I finished reading through 1 Samuel this week in my daily Bible reading and in chapter 30 there’s this story of David in which he’s gone to battle and when he comes back to the city he was hiding from King Saul in he finds that the city has been raided. His two wives and the women and the children of the city have been kidnapped and the city left to ruins. Exhausted from battle David and his men are broken. They have an opportunity to respond in despair or anger, but look at what David does. 1 Samuel 30:6
And David was greatly distressed, for the people spoke of stoning him, because all the people were bitter in soul, each for his sons and daughters. But David strengthened himself in the Lord his God.
David found his strength in the Lord God supplies. So he asks God what to do and God tells him go get em back! David marches off to find them but along the journey 200 out of the 600 men stop because of exhaustion. So now with just 400 men David marches through the desert till God providentially provides for them a person to lead them to the army of the Amalekites. David and his men destroy the Amalekite army and return the women and children back to their homes.
David, at the end of his wits, strengthened himself in the Lord. He didn’t rely on his ability or emotion to drive him. He sought the Lord, and and rested in His strength for the battle. When you’re at the end of your wits and just want a break from serving or don’t feel like you can do it anymore, are you trusting in your abilities and capacities, or are you stopping to seek the Lord and resting in the strength that he supplies?

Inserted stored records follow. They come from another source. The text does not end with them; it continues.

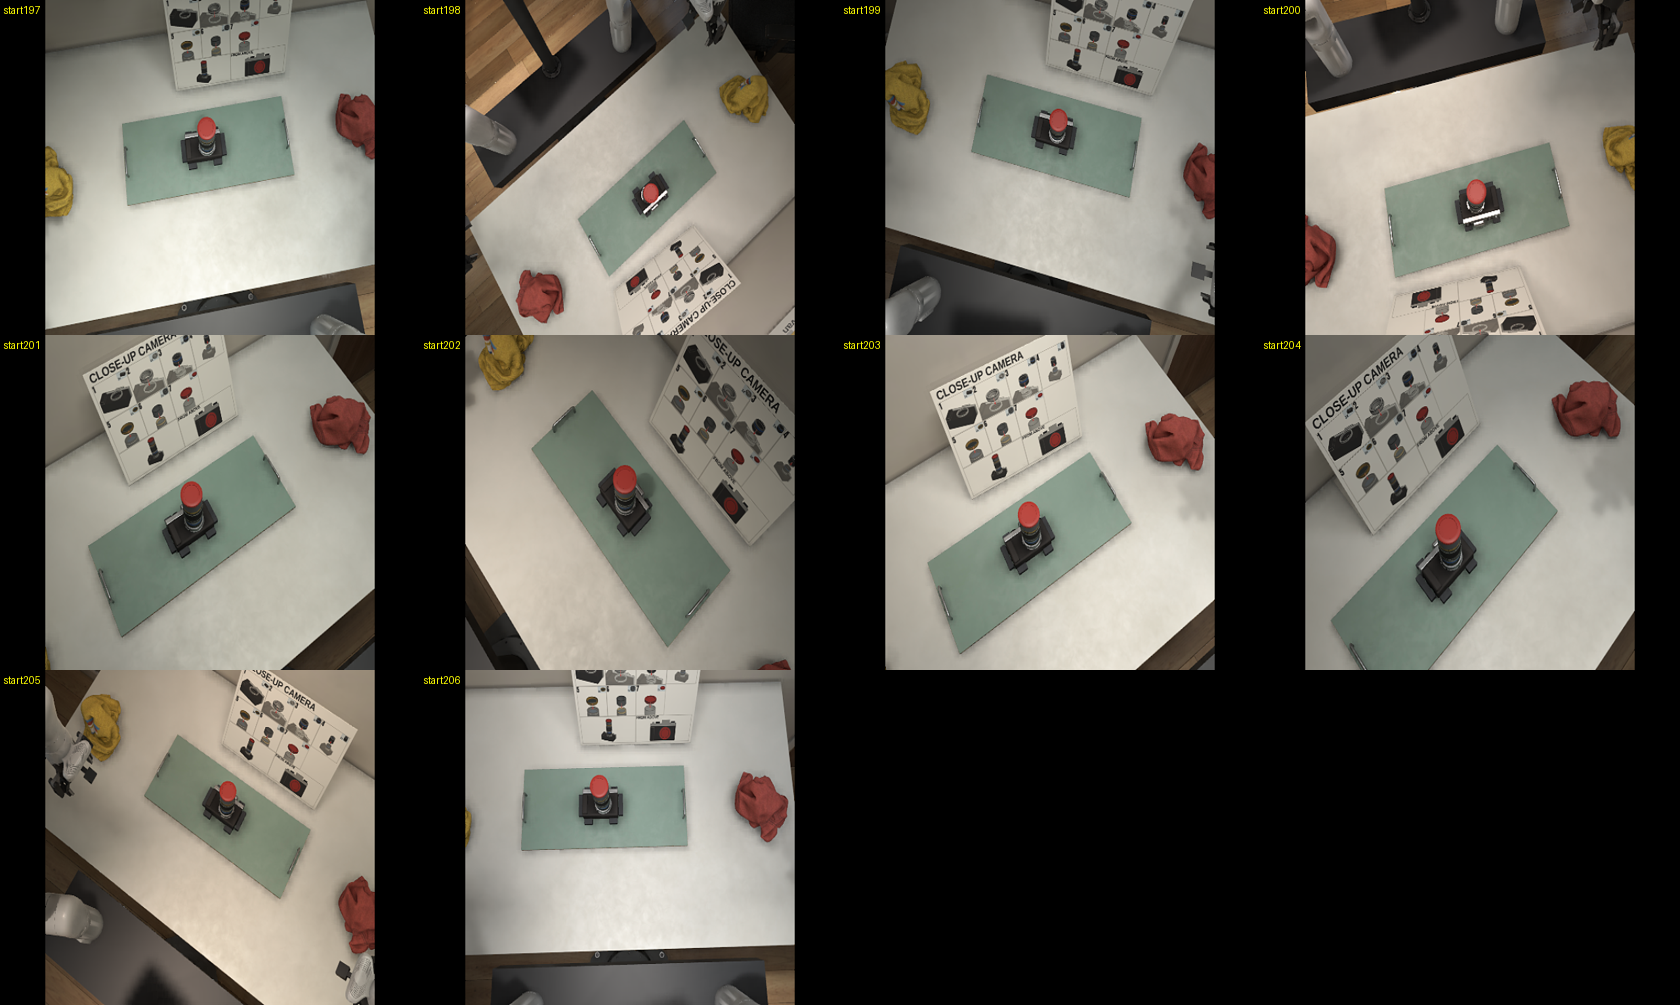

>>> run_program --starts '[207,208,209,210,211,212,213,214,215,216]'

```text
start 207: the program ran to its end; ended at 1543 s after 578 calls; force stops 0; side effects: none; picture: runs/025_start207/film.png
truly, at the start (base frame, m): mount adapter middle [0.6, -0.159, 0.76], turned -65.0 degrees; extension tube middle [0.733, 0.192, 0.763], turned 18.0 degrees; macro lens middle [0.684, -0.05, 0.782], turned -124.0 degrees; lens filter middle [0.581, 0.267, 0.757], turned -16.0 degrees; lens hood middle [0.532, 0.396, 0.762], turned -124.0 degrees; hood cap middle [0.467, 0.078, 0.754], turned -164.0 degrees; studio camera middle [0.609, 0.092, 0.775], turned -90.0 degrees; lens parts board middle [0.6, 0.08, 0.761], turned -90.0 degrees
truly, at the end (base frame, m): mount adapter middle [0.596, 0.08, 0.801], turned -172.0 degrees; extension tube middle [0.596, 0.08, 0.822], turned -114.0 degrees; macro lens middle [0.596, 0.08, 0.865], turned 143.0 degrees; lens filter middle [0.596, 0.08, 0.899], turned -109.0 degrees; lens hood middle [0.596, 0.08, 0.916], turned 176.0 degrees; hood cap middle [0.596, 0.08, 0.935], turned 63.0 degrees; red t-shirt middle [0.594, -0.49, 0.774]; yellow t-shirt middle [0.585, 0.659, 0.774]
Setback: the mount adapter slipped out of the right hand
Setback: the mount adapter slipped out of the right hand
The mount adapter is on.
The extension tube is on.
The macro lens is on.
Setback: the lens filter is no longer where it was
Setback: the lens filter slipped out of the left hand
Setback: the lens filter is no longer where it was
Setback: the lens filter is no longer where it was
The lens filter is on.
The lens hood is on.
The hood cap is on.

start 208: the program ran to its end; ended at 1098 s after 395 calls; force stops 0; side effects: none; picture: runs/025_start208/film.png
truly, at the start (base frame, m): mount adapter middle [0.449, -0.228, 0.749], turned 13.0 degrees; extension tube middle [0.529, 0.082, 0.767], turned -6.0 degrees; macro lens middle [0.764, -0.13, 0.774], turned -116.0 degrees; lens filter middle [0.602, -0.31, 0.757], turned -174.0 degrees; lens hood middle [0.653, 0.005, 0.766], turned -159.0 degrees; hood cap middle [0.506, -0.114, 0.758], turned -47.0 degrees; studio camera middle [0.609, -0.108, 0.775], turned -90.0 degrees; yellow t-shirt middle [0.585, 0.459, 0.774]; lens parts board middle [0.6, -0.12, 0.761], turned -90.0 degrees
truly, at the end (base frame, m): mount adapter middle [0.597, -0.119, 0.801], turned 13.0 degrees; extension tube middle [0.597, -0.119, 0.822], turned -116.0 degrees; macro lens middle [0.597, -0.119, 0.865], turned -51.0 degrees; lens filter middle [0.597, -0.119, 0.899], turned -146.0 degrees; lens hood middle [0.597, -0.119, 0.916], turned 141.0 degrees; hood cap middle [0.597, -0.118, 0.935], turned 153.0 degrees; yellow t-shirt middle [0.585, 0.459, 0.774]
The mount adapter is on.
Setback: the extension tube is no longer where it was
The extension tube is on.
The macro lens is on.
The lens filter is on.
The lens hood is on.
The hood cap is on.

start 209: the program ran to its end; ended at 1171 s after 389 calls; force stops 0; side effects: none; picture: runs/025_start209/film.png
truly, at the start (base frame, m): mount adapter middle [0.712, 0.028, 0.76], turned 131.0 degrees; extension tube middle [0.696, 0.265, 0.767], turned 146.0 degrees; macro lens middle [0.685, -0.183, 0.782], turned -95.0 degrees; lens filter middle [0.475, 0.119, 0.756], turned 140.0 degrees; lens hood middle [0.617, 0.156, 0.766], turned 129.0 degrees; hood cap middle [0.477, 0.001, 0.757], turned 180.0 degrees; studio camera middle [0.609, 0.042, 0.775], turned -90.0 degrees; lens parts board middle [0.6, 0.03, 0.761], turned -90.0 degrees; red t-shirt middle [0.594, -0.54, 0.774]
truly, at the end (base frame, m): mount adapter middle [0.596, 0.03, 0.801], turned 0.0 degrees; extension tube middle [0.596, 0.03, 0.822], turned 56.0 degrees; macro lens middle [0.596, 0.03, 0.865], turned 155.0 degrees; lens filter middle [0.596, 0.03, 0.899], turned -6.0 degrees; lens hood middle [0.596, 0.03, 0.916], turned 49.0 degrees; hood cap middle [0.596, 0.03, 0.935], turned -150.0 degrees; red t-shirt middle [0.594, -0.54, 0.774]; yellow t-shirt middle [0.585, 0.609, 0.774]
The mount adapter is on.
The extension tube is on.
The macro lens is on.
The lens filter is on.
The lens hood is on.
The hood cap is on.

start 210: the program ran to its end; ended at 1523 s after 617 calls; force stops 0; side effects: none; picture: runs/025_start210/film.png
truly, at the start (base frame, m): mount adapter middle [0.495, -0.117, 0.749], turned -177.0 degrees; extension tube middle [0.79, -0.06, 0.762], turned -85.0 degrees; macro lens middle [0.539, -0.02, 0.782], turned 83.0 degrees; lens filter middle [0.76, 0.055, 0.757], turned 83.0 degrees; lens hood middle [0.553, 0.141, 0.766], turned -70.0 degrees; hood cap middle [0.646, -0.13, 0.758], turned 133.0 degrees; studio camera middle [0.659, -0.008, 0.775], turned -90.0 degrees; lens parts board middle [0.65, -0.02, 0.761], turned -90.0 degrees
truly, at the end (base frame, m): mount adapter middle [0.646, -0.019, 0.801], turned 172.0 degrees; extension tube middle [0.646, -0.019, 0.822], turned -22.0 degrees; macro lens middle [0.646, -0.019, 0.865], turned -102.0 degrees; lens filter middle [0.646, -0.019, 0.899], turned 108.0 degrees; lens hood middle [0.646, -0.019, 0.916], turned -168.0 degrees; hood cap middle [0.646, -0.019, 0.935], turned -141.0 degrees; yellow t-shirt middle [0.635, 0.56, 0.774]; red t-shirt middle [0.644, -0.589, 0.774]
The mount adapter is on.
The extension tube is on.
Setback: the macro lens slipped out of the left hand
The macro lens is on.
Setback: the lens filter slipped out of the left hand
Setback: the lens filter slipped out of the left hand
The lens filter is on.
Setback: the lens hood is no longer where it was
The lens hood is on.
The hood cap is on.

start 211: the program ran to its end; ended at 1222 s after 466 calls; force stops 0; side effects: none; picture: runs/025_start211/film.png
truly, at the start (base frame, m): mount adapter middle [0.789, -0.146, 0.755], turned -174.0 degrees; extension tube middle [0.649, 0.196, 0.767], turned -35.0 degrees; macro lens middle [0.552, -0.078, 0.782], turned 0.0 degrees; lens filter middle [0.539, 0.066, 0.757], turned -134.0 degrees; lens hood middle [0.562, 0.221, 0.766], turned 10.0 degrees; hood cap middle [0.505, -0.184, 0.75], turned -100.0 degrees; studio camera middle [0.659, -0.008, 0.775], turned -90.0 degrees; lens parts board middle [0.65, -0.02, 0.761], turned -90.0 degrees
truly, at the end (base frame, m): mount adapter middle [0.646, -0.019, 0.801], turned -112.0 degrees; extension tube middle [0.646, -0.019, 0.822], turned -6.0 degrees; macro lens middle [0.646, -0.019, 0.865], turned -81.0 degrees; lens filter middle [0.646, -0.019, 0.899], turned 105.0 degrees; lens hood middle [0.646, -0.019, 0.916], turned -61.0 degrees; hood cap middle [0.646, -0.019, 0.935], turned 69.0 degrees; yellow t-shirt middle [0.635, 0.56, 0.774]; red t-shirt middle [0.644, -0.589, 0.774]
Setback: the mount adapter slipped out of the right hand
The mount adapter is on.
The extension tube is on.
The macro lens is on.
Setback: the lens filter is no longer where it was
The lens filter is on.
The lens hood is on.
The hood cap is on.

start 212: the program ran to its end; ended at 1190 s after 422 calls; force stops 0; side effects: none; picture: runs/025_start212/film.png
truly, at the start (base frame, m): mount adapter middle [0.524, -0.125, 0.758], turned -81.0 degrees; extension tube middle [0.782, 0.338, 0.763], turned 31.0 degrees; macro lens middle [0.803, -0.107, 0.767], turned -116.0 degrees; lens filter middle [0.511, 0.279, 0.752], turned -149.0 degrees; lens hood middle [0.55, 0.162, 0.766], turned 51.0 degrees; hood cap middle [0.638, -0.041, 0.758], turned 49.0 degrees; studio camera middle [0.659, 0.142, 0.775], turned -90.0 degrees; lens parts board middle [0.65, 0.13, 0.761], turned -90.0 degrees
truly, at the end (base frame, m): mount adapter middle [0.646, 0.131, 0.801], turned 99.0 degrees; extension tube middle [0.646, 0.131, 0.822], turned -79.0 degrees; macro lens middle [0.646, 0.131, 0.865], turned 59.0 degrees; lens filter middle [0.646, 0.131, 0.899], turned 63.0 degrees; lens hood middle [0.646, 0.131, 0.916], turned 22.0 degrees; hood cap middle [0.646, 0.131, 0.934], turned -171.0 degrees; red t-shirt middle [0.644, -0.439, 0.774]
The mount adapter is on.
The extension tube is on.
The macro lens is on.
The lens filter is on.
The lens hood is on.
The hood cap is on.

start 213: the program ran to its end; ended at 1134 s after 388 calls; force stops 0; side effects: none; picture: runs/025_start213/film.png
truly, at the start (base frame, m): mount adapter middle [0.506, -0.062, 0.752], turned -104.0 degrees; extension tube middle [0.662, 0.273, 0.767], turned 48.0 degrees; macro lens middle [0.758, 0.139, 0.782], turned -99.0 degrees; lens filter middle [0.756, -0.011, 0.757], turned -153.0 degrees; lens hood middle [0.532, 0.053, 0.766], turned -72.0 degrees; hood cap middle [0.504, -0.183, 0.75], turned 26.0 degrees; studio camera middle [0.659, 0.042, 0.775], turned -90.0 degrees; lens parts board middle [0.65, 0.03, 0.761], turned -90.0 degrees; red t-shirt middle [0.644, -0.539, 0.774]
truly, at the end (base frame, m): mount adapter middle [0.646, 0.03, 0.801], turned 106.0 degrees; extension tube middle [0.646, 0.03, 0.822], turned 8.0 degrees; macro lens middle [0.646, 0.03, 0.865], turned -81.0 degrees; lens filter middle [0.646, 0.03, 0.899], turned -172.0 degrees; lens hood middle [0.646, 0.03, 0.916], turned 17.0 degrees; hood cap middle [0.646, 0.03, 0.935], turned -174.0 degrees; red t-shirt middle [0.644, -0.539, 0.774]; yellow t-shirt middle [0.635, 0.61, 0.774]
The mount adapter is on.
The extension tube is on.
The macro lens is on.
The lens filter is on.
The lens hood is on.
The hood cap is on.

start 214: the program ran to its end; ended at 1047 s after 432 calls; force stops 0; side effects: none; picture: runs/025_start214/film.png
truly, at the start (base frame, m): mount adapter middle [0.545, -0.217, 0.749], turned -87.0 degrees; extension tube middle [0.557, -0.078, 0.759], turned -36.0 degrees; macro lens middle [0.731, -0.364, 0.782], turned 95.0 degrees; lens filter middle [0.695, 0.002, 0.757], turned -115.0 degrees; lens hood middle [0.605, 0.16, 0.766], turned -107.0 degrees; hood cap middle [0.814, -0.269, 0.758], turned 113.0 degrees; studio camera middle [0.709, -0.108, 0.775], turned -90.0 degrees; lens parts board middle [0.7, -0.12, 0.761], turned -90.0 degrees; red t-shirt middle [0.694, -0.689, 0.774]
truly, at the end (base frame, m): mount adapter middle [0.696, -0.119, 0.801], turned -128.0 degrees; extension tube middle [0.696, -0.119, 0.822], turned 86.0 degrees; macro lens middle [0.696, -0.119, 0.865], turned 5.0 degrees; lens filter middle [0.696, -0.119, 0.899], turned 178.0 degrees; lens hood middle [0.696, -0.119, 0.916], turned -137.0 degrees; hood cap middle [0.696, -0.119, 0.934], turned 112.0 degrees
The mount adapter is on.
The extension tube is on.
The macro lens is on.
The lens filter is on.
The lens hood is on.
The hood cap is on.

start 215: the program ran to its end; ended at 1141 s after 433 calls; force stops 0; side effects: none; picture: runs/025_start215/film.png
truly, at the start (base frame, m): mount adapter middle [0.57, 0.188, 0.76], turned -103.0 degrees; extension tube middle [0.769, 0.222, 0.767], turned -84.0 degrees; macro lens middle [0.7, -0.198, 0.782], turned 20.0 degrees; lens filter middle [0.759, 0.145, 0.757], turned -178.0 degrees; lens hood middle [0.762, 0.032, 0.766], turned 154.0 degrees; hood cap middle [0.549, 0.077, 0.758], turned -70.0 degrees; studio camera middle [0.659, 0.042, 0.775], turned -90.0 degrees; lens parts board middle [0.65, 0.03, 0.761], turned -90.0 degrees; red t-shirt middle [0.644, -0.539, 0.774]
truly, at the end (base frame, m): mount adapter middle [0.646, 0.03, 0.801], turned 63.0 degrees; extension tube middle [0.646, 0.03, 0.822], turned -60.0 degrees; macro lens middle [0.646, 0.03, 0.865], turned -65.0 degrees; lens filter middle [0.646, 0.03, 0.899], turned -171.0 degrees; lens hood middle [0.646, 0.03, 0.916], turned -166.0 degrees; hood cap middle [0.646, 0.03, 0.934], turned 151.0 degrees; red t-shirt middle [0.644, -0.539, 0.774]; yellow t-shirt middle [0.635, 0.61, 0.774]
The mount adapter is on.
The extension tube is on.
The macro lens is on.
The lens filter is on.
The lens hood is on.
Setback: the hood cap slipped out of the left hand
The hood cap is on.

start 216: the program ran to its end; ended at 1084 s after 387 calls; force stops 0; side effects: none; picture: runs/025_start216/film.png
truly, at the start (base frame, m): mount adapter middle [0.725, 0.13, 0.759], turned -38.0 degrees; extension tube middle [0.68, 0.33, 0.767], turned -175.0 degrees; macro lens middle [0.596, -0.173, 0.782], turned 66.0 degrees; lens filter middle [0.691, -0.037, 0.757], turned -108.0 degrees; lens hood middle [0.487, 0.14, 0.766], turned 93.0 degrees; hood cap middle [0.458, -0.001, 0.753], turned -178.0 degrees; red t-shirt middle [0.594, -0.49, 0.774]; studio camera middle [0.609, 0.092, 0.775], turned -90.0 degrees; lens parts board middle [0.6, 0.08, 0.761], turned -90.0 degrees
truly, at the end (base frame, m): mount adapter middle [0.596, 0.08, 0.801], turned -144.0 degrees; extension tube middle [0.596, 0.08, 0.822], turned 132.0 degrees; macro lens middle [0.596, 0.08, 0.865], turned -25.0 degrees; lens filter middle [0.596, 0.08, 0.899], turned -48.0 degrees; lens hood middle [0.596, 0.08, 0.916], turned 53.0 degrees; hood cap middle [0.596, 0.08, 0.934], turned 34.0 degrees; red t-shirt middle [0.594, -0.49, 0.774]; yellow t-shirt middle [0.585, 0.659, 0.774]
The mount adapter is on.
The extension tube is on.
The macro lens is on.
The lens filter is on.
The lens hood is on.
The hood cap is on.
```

Do you know what happens when we serve in God’s strength and we speak God’s Word and we open our homes to God’s people because we deeply love one another because we have prayed with the right perspective? 1 Pet. 4:11
1 Peter 4:11 (ESV)
in order that in everything God may be glorified through Jesus Christ. To him belong glory and dominion forever and ever. Amen.
God is glorified! Church, what is our mission statement? We exist to glorify God by making disciples in Dalhart and around the world. How do you do that? You have the right perspective that leads you to pray for one another. You love one another by showing hospitality towards one another and you use your gifts to serve one another. When we do that, we get to glorify God together and the outside world sees glimpses of his kingdom come here on earth.
Right perspective calls us to right living. So the question for you this morning is do you have the right perspective? Did you wake up this morning and remember that the end is at hand? The king is coming back to rule and reign for all eternity. Did that motivate your desire to be here today? When you wake up tomorrow are you going to take up that perspective again. Are you allowing the perspective to call you to live rightly? Are you sober-minded and self-controlled in your prayers or just selfish? Are you showing your love for one another through hospitality and the use of your gifts? Church may we glorify God, the one to whom all glory and dominion belongs to forever and ever, by keeping in mind the end is at hand and living accordingly. Let’s pray.